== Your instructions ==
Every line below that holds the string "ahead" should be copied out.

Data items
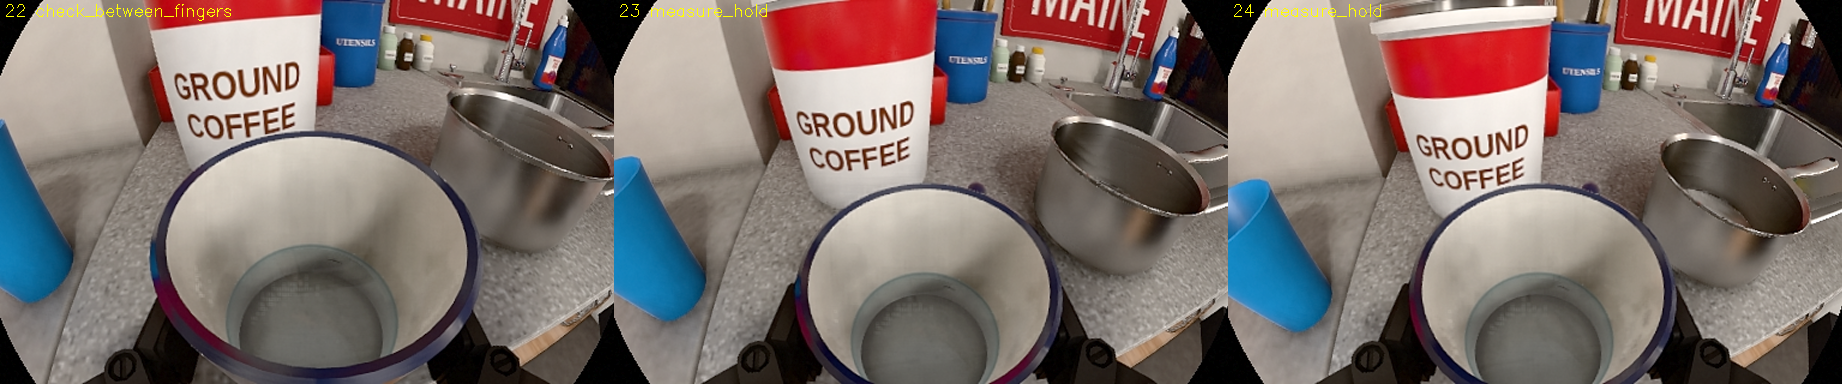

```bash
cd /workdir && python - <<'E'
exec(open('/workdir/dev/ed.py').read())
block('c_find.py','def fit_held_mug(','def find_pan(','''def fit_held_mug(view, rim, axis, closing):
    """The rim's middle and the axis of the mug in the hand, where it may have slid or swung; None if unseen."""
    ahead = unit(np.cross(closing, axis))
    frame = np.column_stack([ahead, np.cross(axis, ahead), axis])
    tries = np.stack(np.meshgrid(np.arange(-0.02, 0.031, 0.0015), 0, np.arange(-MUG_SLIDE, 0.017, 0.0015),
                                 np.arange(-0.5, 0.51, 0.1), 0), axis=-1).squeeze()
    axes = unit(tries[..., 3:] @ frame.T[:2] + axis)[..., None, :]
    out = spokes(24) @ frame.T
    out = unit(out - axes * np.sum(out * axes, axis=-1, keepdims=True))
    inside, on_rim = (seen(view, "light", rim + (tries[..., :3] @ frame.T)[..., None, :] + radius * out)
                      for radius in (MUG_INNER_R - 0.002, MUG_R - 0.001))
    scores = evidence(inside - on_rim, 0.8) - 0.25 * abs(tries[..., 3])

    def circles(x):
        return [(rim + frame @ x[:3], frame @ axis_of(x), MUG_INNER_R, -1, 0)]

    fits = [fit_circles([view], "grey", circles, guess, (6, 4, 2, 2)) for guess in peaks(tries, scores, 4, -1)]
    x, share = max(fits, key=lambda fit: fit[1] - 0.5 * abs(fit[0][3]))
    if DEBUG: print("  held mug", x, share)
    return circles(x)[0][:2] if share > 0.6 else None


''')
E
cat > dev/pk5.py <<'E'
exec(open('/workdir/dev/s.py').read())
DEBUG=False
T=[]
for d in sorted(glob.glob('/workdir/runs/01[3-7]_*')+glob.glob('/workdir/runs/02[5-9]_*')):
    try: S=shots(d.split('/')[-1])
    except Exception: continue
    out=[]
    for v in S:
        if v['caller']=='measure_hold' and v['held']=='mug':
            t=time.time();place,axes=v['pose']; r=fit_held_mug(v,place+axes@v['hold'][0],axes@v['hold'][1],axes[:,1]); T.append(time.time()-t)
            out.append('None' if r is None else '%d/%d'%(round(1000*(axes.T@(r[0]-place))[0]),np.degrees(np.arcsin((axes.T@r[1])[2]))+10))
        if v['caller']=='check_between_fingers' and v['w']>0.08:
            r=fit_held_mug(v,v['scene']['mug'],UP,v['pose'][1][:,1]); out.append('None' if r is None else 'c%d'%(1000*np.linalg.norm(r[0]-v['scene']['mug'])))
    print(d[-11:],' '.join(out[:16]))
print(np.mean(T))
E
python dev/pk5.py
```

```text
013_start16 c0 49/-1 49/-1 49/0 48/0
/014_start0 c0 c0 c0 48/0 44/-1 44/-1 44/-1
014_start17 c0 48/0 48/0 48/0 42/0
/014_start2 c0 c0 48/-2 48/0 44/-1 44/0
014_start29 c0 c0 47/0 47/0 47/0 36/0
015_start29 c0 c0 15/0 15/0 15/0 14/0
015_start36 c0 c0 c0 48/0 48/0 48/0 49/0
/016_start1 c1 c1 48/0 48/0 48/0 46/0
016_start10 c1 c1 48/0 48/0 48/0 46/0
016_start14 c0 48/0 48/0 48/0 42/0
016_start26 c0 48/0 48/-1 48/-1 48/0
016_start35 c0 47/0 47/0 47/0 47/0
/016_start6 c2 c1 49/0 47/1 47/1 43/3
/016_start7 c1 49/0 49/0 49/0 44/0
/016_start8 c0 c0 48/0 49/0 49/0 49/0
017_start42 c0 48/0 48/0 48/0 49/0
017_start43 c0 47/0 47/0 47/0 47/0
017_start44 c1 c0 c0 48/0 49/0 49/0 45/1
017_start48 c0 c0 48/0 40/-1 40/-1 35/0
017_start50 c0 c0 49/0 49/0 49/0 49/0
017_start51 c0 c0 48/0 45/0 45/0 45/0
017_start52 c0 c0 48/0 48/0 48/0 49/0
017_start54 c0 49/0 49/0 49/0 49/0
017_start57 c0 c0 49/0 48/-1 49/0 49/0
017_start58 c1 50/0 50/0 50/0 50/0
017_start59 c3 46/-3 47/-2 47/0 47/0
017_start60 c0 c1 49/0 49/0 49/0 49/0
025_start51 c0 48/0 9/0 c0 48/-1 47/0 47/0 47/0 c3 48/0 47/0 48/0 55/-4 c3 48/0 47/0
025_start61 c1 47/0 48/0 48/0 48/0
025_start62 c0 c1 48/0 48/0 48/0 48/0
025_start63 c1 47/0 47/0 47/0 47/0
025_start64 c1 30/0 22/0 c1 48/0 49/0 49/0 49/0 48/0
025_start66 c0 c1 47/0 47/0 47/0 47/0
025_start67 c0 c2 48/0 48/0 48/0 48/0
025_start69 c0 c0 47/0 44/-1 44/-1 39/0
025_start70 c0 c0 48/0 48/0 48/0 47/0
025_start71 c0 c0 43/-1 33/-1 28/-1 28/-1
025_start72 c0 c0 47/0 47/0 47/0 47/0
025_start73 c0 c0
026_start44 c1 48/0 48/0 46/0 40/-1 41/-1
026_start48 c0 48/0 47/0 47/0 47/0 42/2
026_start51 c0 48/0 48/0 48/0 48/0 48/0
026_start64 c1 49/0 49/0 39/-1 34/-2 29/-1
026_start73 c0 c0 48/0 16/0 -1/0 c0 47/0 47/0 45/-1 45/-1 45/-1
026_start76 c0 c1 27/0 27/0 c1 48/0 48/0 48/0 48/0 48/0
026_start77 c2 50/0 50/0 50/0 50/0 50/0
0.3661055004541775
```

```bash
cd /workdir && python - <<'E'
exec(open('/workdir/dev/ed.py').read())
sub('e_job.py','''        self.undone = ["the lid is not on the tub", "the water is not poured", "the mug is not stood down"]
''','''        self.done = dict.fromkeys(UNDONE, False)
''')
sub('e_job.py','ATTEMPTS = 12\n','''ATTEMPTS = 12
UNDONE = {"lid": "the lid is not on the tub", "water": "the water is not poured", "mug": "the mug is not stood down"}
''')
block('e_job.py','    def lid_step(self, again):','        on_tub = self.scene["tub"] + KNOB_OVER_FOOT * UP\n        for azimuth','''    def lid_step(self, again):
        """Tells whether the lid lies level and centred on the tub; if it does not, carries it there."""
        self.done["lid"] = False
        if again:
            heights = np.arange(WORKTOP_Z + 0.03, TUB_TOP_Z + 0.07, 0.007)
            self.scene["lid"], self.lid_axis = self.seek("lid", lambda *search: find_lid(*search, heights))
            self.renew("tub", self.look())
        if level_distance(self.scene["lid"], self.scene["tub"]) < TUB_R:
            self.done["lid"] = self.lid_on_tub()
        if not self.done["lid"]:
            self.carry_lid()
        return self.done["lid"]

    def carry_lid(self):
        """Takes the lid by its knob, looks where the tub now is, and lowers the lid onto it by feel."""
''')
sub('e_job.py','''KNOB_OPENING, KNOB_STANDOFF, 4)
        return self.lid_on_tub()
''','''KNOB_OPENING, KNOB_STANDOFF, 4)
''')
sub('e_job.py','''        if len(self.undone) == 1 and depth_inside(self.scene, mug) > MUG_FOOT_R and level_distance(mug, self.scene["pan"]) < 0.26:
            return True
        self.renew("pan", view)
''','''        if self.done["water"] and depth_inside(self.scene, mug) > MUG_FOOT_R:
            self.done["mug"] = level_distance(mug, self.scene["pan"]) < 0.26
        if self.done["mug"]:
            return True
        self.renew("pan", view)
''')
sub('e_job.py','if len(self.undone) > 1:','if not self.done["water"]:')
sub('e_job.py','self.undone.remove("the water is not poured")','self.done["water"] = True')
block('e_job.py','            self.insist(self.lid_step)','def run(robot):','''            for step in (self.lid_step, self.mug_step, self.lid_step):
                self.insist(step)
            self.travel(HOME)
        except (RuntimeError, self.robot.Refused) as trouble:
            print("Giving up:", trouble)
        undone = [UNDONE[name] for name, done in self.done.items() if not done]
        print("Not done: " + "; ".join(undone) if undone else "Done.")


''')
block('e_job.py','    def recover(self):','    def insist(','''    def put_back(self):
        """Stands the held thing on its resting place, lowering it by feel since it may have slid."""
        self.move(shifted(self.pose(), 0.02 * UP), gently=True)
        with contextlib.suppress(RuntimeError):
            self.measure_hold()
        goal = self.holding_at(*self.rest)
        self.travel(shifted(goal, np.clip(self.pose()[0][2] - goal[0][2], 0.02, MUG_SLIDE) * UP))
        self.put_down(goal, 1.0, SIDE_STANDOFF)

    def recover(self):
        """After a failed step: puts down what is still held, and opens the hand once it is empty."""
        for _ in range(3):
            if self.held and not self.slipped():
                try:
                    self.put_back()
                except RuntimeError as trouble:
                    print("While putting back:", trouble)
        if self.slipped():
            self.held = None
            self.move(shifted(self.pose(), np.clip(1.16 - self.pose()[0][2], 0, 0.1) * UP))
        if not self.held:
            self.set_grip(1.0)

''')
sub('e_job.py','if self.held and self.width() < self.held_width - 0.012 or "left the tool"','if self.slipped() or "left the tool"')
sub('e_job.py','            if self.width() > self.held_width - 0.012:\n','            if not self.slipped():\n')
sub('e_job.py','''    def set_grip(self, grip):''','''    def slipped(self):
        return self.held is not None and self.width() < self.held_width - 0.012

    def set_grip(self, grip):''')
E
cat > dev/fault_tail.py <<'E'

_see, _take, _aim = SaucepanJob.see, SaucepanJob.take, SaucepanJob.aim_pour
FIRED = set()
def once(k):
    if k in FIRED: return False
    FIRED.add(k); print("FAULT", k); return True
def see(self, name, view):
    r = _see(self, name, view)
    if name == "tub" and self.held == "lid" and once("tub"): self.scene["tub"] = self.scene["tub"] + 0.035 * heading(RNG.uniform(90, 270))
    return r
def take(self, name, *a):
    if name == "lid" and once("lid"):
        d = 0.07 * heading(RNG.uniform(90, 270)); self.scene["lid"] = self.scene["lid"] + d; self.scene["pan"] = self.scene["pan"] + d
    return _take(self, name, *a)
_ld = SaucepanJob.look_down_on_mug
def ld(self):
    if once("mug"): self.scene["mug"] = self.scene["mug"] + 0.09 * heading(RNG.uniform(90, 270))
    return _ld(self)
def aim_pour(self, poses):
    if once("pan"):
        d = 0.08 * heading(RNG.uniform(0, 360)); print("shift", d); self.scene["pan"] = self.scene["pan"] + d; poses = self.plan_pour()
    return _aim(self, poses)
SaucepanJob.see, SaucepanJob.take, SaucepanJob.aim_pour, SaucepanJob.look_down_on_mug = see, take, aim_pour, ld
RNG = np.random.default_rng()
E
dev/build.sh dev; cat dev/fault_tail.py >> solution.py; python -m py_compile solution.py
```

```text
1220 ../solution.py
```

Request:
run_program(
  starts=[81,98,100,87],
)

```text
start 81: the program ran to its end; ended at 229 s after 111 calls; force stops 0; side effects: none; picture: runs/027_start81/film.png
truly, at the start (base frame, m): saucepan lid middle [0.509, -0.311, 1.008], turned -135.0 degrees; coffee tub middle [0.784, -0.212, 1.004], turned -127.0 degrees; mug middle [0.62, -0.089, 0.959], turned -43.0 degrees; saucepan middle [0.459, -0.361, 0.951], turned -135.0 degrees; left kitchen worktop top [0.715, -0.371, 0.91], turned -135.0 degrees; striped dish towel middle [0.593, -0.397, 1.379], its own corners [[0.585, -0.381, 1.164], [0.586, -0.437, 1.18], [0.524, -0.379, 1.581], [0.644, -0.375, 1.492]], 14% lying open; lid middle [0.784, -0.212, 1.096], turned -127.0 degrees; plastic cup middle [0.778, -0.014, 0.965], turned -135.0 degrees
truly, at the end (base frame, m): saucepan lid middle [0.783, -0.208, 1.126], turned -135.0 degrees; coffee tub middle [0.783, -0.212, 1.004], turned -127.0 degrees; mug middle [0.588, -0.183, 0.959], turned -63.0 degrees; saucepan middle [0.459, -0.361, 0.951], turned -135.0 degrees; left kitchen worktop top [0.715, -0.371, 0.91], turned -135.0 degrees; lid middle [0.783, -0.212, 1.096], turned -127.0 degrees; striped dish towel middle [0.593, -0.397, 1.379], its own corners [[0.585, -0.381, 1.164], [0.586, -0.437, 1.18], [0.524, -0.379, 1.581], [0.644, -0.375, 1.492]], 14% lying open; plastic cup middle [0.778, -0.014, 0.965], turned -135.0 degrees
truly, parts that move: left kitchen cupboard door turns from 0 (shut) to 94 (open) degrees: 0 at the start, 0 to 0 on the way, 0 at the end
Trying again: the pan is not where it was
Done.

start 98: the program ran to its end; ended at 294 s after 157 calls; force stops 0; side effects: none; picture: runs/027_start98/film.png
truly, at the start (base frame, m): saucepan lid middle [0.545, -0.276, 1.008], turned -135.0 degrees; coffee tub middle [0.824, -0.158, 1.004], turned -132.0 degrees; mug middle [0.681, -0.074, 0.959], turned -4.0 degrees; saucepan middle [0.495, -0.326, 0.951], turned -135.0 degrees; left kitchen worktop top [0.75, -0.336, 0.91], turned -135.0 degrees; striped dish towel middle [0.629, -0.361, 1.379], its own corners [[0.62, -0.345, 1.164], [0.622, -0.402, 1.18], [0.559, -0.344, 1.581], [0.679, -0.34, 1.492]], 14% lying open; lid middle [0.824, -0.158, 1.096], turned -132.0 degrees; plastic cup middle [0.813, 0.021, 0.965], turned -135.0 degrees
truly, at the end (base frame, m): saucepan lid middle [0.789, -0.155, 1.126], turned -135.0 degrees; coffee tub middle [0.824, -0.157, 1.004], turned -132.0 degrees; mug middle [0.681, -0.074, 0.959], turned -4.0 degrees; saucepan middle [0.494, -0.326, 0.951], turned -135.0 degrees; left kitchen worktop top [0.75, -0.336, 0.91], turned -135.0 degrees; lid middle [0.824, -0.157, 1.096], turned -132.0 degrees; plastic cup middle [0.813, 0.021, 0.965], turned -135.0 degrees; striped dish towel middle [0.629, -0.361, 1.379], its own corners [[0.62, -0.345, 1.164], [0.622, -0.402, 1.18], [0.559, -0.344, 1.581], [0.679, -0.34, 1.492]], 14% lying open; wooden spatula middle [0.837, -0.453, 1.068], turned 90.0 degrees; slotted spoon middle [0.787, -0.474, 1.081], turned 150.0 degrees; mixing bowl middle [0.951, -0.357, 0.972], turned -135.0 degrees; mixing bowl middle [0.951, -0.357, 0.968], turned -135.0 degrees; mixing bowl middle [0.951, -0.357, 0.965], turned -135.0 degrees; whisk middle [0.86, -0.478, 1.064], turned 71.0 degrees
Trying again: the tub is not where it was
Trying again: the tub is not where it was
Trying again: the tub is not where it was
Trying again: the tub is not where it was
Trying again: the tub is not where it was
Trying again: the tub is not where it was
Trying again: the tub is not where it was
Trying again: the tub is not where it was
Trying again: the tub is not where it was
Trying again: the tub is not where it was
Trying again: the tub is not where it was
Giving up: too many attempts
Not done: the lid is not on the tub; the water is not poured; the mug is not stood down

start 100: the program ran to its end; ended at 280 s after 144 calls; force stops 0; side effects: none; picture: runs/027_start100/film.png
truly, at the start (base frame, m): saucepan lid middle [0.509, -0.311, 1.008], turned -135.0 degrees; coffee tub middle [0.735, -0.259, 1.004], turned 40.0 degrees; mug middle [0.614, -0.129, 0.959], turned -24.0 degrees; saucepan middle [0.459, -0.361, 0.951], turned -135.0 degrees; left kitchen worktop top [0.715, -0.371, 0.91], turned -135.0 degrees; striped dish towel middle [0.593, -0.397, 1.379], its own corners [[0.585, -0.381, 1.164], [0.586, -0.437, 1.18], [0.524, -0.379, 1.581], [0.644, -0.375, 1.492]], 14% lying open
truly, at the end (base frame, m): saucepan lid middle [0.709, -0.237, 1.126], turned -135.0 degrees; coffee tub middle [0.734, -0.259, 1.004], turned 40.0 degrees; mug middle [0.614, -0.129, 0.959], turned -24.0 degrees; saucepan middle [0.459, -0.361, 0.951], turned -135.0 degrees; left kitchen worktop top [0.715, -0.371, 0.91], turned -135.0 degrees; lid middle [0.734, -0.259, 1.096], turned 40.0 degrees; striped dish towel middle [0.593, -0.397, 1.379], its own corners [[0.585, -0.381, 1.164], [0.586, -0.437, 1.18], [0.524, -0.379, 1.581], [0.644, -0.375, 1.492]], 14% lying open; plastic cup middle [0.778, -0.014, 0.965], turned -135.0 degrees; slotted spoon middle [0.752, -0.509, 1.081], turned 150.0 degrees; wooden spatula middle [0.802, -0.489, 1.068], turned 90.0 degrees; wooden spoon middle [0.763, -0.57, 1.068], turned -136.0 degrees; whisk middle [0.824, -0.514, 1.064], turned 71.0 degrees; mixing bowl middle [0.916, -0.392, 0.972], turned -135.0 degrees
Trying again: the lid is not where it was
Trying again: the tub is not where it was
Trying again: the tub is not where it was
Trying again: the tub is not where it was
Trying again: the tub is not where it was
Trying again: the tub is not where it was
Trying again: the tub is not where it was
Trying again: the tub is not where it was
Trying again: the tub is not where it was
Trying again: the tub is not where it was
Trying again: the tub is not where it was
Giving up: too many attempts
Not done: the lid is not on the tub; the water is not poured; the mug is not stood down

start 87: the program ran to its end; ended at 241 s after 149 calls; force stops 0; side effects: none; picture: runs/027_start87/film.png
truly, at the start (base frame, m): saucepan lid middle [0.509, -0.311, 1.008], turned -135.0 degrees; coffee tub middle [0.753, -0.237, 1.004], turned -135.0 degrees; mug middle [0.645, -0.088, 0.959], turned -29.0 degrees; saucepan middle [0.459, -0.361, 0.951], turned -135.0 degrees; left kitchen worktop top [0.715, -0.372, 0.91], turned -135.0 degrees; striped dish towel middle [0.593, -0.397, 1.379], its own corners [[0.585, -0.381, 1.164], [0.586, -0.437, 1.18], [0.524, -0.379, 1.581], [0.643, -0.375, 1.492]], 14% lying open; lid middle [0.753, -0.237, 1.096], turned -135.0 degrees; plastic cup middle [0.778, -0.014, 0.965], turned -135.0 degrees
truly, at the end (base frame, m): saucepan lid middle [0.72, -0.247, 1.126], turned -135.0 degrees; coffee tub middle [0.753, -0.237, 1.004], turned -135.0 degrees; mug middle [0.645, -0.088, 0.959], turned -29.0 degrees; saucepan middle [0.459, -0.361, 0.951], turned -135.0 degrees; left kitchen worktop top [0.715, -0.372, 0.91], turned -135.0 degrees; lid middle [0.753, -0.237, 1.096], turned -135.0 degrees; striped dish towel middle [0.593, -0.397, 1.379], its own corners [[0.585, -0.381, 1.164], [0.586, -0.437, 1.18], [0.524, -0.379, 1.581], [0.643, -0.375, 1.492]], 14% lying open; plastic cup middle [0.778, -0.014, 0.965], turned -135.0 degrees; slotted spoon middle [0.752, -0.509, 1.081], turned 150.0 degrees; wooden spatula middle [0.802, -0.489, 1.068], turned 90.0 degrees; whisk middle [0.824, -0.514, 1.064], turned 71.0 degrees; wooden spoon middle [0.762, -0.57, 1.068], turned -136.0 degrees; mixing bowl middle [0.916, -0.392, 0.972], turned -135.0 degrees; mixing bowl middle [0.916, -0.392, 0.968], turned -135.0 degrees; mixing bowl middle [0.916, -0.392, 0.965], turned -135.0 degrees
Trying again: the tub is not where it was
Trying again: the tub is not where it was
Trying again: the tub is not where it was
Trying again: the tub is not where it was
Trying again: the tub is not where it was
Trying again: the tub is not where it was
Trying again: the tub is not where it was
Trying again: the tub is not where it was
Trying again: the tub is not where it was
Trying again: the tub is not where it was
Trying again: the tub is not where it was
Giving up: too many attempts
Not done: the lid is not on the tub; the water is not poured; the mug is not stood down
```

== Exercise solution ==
    ahead = unit(np.cross(closing, axis))
    frame = np.column_stack([ahead, np.cross(axis, ahead), axis])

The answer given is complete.